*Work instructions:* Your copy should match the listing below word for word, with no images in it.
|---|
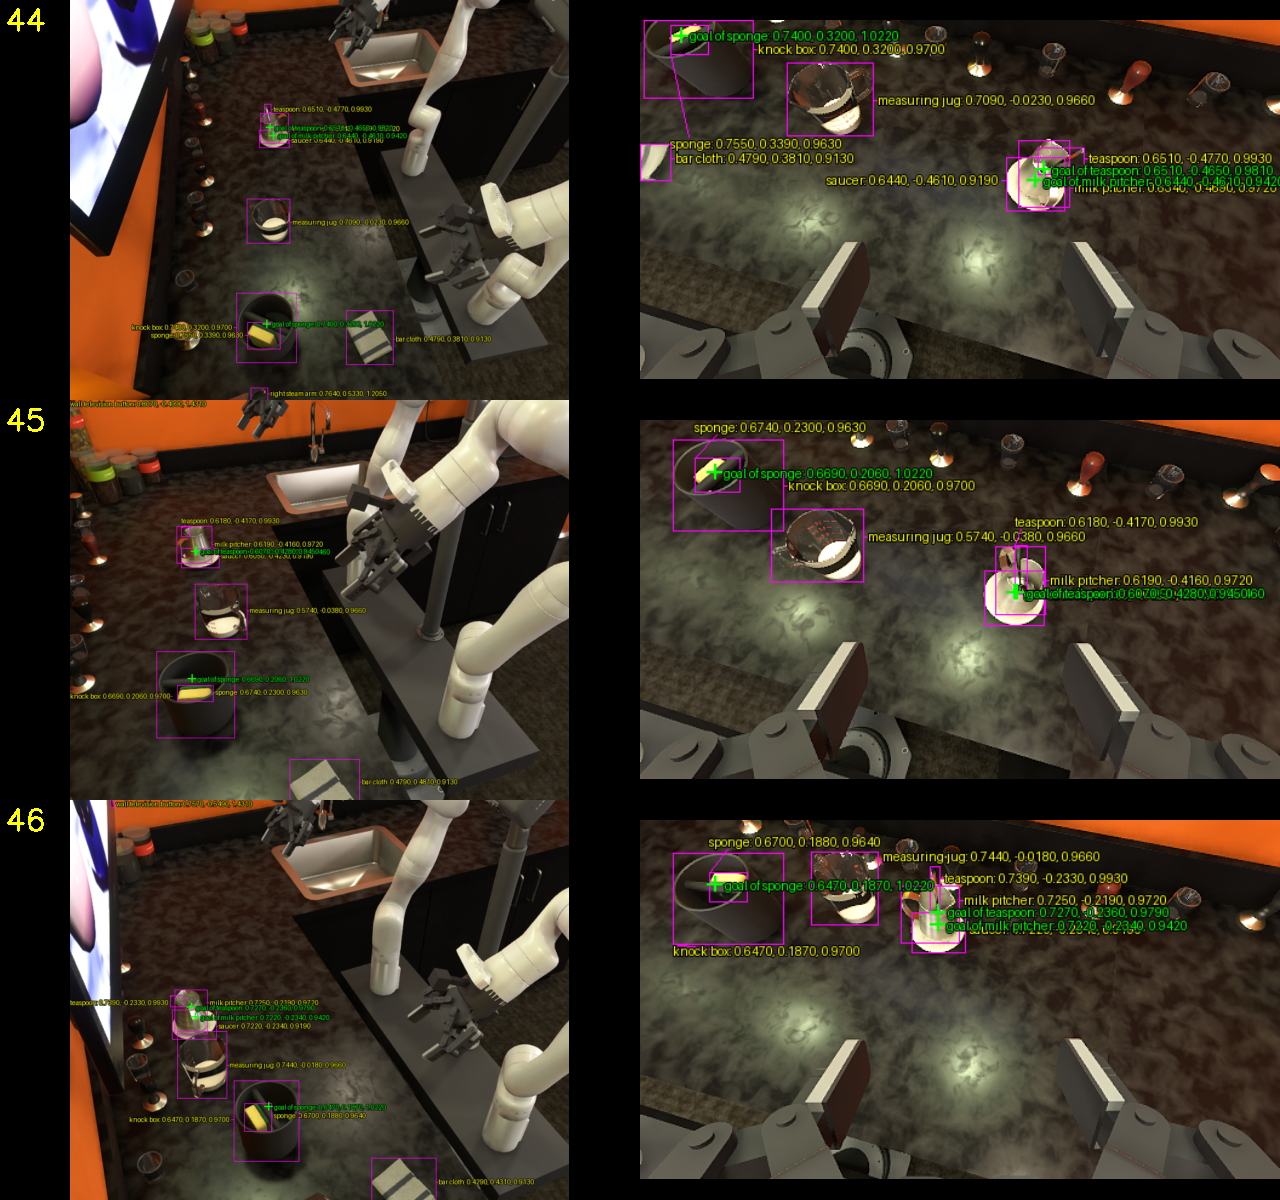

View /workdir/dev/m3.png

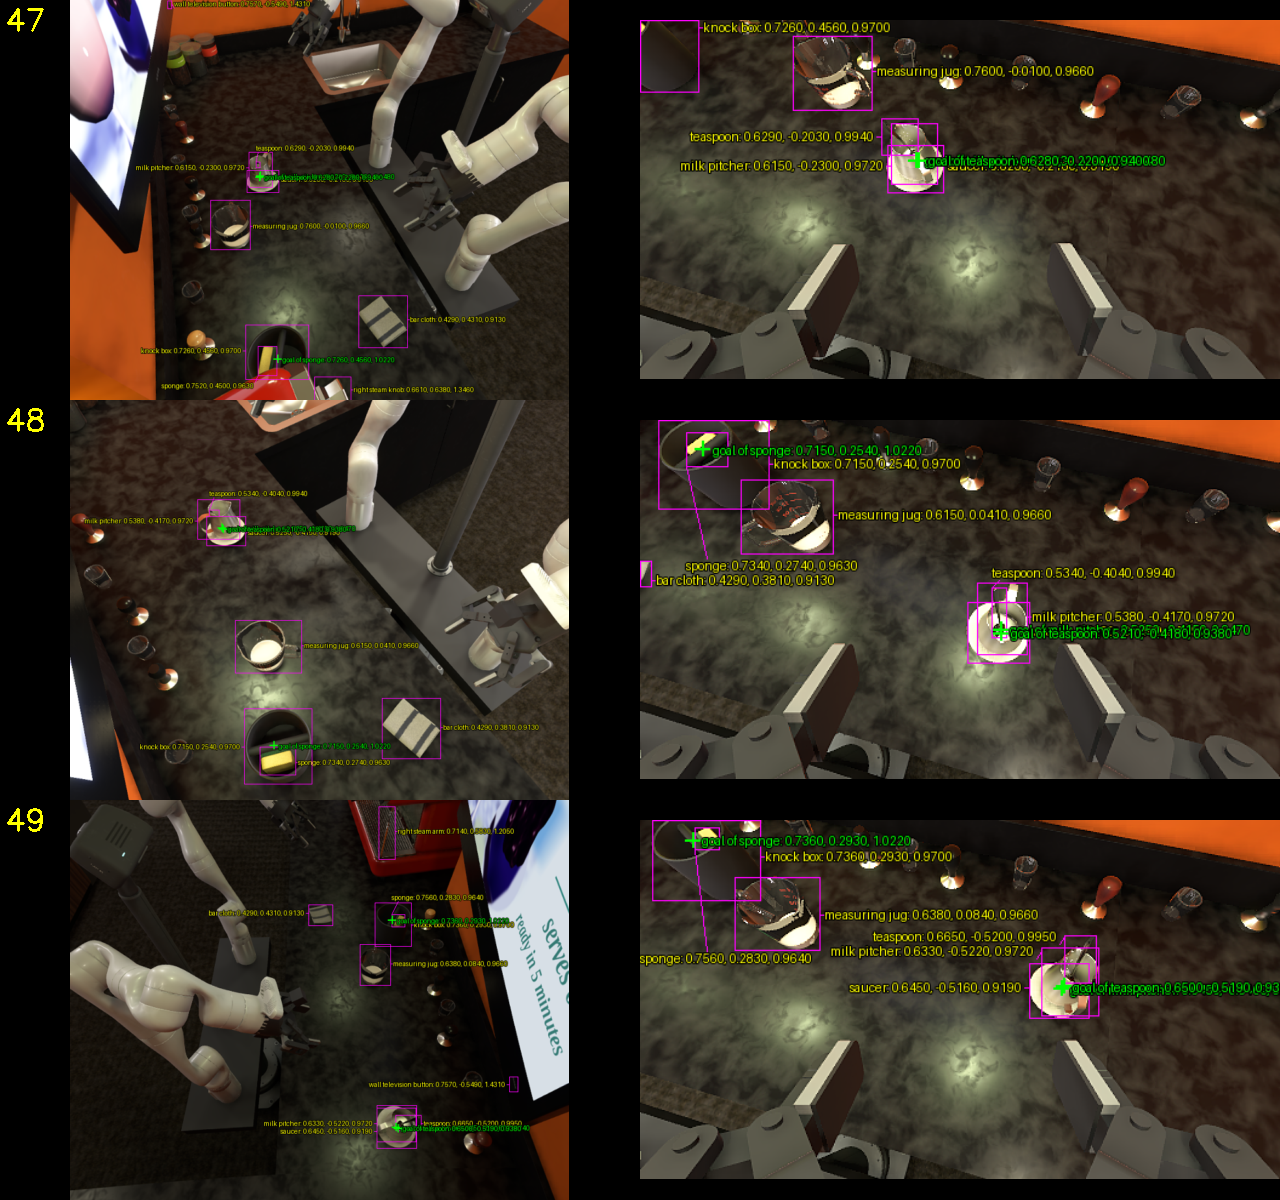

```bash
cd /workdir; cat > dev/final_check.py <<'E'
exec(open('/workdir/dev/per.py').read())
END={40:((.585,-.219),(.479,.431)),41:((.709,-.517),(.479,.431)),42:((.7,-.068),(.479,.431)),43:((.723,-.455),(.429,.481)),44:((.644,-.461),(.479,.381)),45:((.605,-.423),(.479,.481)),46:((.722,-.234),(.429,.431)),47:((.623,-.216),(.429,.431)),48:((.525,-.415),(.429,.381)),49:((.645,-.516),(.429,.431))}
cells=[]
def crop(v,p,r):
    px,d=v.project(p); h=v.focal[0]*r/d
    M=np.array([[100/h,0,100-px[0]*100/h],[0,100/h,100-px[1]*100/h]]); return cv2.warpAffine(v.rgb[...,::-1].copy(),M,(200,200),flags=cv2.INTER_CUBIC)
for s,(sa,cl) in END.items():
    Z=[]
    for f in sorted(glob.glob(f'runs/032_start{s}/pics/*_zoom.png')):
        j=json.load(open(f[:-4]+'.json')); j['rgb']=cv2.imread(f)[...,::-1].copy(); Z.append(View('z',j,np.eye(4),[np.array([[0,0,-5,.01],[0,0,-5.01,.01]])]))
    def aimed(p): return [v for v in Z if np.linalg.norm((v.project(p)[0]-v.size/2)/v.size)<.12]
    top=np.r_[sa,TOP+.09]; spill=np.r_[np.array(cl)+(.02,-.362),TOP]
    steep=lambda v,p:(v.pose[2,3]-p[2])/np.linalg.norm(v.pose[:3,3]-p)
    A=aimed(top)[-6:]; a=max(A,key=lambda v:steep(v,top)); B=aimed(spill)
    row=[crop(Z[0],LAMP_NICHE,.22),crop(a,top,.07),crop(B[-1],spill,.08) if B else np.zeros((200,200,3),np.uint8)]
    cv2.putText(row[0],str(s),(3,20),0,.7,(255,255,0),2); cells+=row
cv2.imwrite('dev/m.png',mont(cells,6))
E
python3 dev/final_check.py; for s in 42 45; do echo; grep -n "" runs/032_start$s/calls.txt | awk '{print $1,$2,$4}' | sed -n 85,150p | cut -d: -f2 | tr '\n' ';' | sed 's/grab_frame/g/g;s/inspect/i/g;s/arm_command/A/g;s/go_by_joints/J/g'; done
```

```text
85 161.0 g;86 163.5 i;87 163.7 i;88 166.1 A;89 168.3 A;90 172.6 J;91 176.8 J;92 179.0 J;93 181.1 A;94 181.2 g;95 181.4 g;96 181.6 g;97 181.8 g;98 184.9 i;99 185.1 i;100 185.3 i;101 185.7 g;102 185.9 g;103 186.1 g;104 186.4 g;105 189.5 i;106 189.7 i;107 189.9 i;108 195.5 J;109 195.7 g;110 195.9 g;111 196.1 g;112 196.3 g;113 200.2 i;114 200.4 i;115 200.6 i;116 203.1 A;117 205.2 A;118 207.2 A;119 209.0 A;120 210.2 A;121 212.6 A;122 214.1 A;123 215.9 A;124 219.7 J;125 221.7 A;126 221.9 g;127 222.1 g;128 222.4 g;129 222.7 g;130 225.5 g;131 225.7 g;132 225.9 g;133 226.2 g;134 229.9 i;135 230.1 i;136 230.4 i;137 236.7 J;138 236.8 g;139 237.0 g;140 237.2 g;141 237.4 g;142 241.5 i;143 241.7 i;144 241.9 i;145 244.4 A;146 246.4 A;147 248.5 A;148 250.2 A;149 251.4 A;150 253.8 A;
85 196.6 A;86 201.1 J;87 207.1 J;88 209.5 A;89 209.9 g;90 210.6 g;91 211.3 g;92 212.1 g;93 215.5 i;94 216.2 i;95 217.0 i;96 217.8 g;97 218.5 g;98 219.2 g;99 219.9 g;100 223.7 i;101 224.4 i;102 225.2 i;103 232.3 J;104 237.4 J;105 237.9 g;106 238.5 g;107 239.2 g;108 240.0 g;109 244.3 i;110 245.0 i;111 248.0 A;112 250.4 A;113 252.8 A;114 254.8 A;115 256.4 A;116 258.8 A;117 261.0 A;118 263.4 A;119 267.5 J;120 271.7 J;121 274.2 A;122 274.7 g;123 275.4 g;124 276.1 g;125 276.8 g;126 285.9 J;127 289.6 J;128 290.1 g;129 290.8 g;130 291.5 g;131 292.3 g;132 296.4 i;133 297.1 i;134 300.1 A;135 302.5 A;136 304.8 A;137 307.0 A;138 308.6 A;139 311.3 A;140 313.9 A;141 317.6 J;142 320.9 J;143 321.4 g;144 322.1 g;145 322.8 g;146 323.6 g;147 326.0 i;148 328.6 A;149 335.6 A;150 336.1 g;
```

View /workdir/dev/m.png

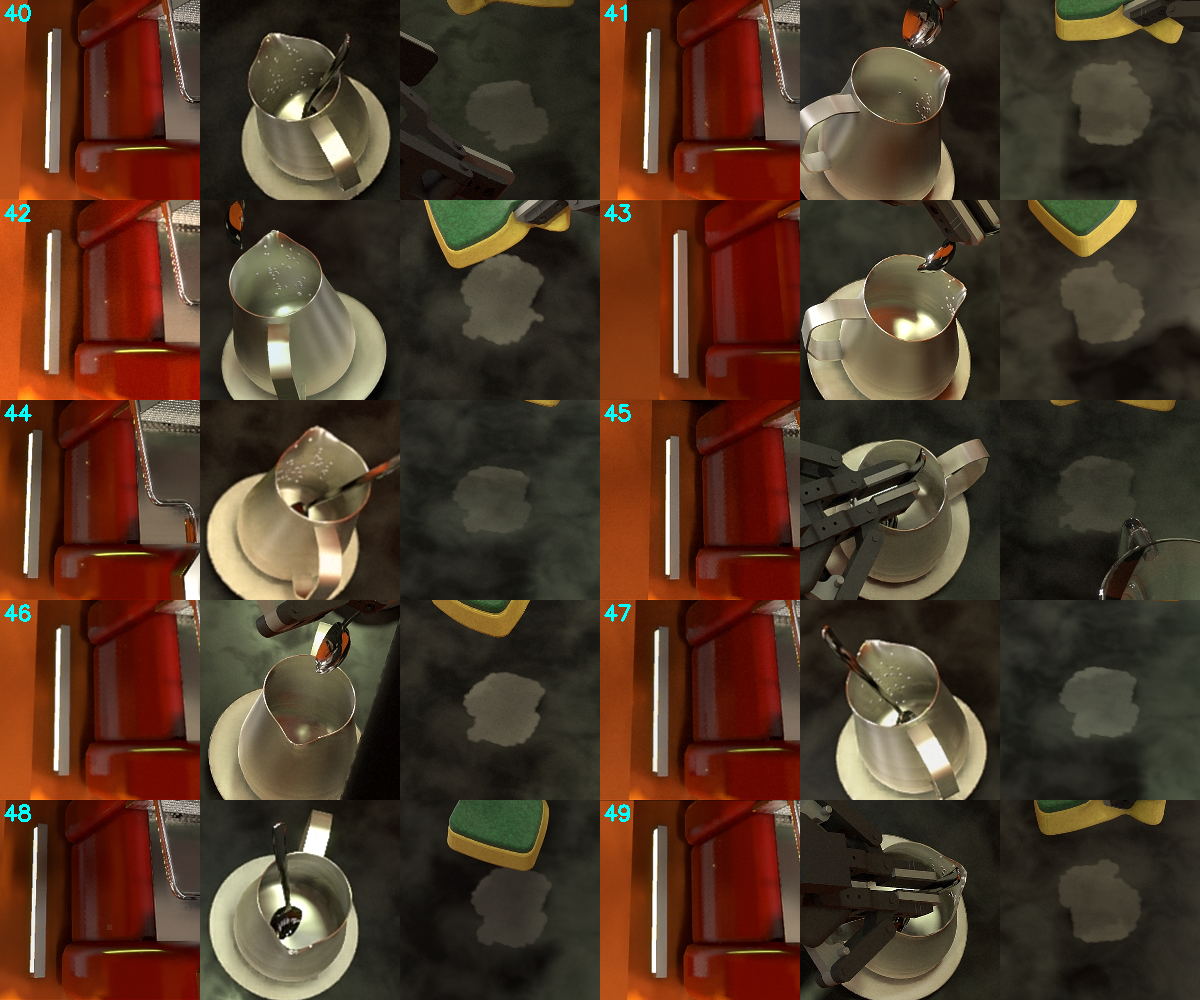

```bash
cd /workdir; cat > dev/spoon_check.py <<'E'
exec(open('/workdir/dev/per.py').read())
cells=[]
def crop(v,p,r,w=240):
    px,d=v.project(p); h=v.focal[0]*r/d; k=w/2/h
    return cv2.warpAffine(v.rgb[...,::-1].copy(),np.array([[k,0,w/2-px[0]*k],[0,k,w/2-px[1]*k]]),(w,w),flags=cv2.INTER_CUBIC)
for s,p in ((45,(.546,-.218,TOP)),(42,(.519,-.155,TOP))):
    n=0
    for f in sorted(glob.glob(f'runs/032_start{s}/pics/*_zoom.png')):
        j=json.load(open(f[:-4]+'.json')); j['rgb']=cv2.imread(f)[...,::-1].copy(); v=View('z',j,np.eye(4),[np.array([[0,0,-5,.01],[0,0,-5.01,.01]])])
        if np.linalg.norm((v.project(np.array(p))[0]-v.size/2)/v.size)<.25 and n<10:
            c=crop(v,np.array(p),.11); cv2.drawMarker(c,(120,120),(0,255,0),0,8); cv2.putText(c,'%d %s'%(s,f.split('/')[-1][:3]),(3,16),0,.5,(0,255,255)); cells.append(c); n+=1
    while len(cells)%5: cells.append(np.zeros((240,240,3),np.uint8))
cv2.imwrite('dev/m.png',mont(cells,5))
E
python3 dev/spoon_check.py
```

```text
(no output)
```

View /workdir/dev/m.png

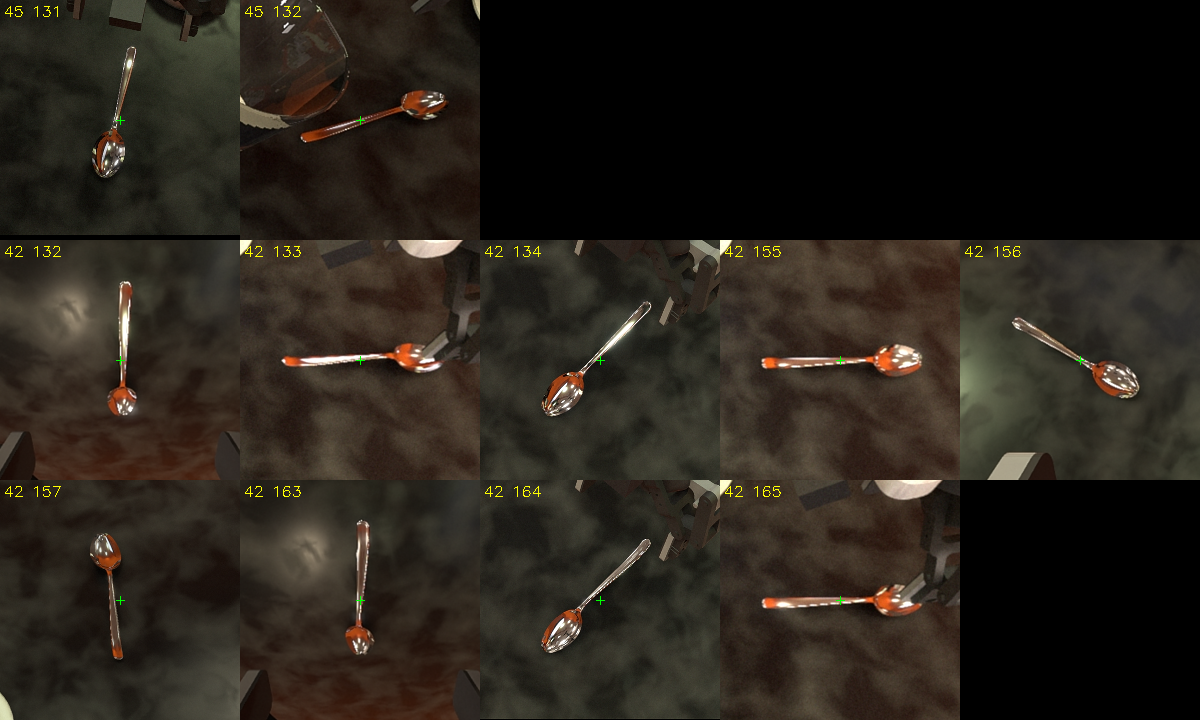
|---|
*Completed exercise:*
View /workdir/dev/m3.png


```bash
cd /workdir; cat > dev/final_check.py <<'E'
exec(open('/workdir/dev/per.py').read())
END={40:((.585,-.219),(.479,.431)),41:((.709,-.517),(.479,.431)),42:((.7,-.068),(.479,.431)),43:((.723,-.455),(.429,.481)),44:((.644,-.461),(.479,.381)),45:((.605,-.423),(.479,.481)),46:((.722,-.234),(.429,.431)),47:((.623,-.216),(.429,.431)),48:((.525,-.415),(.429,.381)),49:((.645,-.516),(.429,.431))}
cells=[]
def crop(v,p,r):
    px,d=v.project(p); h=v.focal[0]*r/d
    M=np.array([[100/h,0,100-px[0]*100/h],[0,100/h,100-px[1]*100/h]]); return cv2.warpAffine(v.rgb[...,::-1].copy(),M,(200,200),flags=cv2.INTER_CUBIC)
for s,(sa,cl) in END.items():
    Z=[]
    for f in sorted(glob.glob(f'runs/032_start{s}/pics/*_zoom.png')):
        j=json.load(open(f[:-4]+'.json')); j['rgb']=cv2.imread(f)[...,::-1].copy(); Z.append(View('z',j,np.eye(4),[np.array([[0,0,-5,.01],[0,0,-5.01,.01]])]))
    def aimed(p): return [v for v in Z if np.linalg.norm((v.project(p)[0]-v.size/2)/v.size)<.12]
    top=np.r_[sa,TOP+.09]; spill=np.r_[np.array(cl)+(.02,-.362),TOP]
    steep=lambda v,p:(v.pose[2,3]-p[2])/np.linalg.norm(v.pose[:3,3]-p)
    A=aimed(top)[-6:]; a=max(A,key=lambda v:steep(v,top)); B=aimed(spill)
    row=[crop(Z[0],LAMP_NICHE,.22),crop(a,top,.07),crop(B[-1],spill,.08) if B else np.zeros((200,200,3),np.uint8)]
    cv2.putText(row[0],str(s),(3,20),0,.7,(255,255,0),2); cells+=row
cv2.imwrite('dev/m.png',mont(cells,6))
E
python3 dev/final_check.py; for s in 42 45; do echo; grep -n "" runs/032_start$s/calls.txt | awk '{print $1,$2,$4}' | sed -n 85,150p | cut -d: -f2 | tr '\n' ';' | sed 's/grab_frame/g/g;s/inspect/i/g;s/arm_command/A/g;s/go_by_joints/J/g'; done
```

```text
85 161.0 g;86 163.5 i;87 163.7 i;88 166.1 A;89 168.3 A;90 172.6 J;91 176.8 J;92 179.0 J;93 181.1 A;94 181.2 g;95 181.4 g;96 181.6 g;97 181.8 g;98 184.9 i;99 185.1 i;100 185.3 i;101 185.7 g;102 185.9 g;103 186.1 g;104 186.4 g;105 189.5 i;106 189.7 i;107 189.9 i;108 195.5 J;109 195.7 g;110 195.9 g;111 196.1 g;112 196.3 g;113 200.2 i;114 200.4 i;115 200.6 i;116 203.1 A;117 205.2 A;118 207.2 A;119 209.0 A;120 210.2 A;121 212.6 A;122 214.1 A;123 215.9 A;124 219.7 J;125 221.7 A;126 221.9 g;127 222.1 g;128 222.4 g;129 222.7 g;130 225.5 g;131 225.7 g;132 225.9 g;133 226.2 g;134 229.9 i;135 230.1 i;136 230.4 i;137 236.7 J;138 236.8 g;139 237.0 g;140 237.2 g;141 237.4 g;142 241.5 i;143 241.7 i;144 241.9 i;145 244.4 A;146 246.4 A;147 248.5 A;148 250.2 A;149 251.4 A;150 253.8 A;
85 196.6 A;86 201.1 J;87 207.1 J;88 209.5 A;89 209.9 g;90 210.6 g;91 211.3 g;92 212.1 g;93 215.5 i;94 216.2 i;95 217.0 i;96 217.8 g;97 218.5 g;98 219.2 g;99 219.9 g;100 223.7 i;101 224.4 i;102 225.2 i;103 232.3 J;104 237.4 J;105 237.9 g;106 238.5 g;107 239.2 g;108 240.0 g;109 244.3 i;110 245.0 i;111 248.0 A;112 250.4 A;113 252.8 A;114 254.8 A;115 256.4 A;116 258.8 A;117 261.0 A;118 263.4 A;119 267.5 J;120 271.7 J;121 274.2 A;122 274.7 g;123 275.4 g;124 276.1 g;125 276.8 g;126 285.9 J;127 289.6 J;128 290.1 g;129 290.8 g;130 291.5 g;131 292.3 g;132 296.4 i;133 297.1 i;134 300.1 A;135 302.5 A;136 304.8 A;137 307.0 A;138 308.6 A;139 311.3 A;140 313.9 A;141 317.6 J;142 320.9 J;143 321.4 g;144 322.1 g;145 322.8 g;146 323.6 g;147 326.0 i;148 328.6 A;149 335.6 A;150 336.1 g;
```

View /workdir/dev/m.png


```bash
cd /workdir; cat > dev/spoon_check.py <<'E'
exec(open('/workdir/dev/per.py').read())
cells=[]
def crop(v,p,r,w=240):
    px,d=v.project(p); h=v.focal[0]*r/d; k=w/2/h
    return cv2.warpAffine(v.rgb[...,::-1].copy(),np.array([[k,0,w/2-px[0]*k],[0,k,w/2-px[1]*k]]),(w,w),flags=cv2.INTER_CUBIC)
for s,p in ((45,(.546,-.218,TOP)),(42,(.519,-.155,TOP))):
    n=0
    for f in sorted(glob.glob(f'runs/032_start{s}/pics/*_zoom.png')):
        j=json.load(open(f[:-4]+'.json')); j['rgb']=cv2.imread(f)[...,::-1].copy(); v=View('z',j,np.eye(4),[np.array([[0,0,-5,.01],[0,0,-5.01,.01]])])
        if np.linalg.norm((v.project(np.array(p))[0]-v.size/2)/v.size)<.25 and n<10:
            c=crop(v,np.array(p),.11); cv2.drawMarker(c,(120,120),(0,255,0),0,8); cv2.putText(c,'%d %s'%(s,f.split('/')[-1][:3]),(3,16),0,.5,(0,255,255)); cells.append(c); n+=1
    while len(cells)%5: cells.append(np.zeros((240,240,3),np.uint8))
cv2.imwrite('dev/m.png',mont(cells,5))
E
python3 dev/spoon_check.py
```

```text
(no output)
```

View /workdir/dev/m.png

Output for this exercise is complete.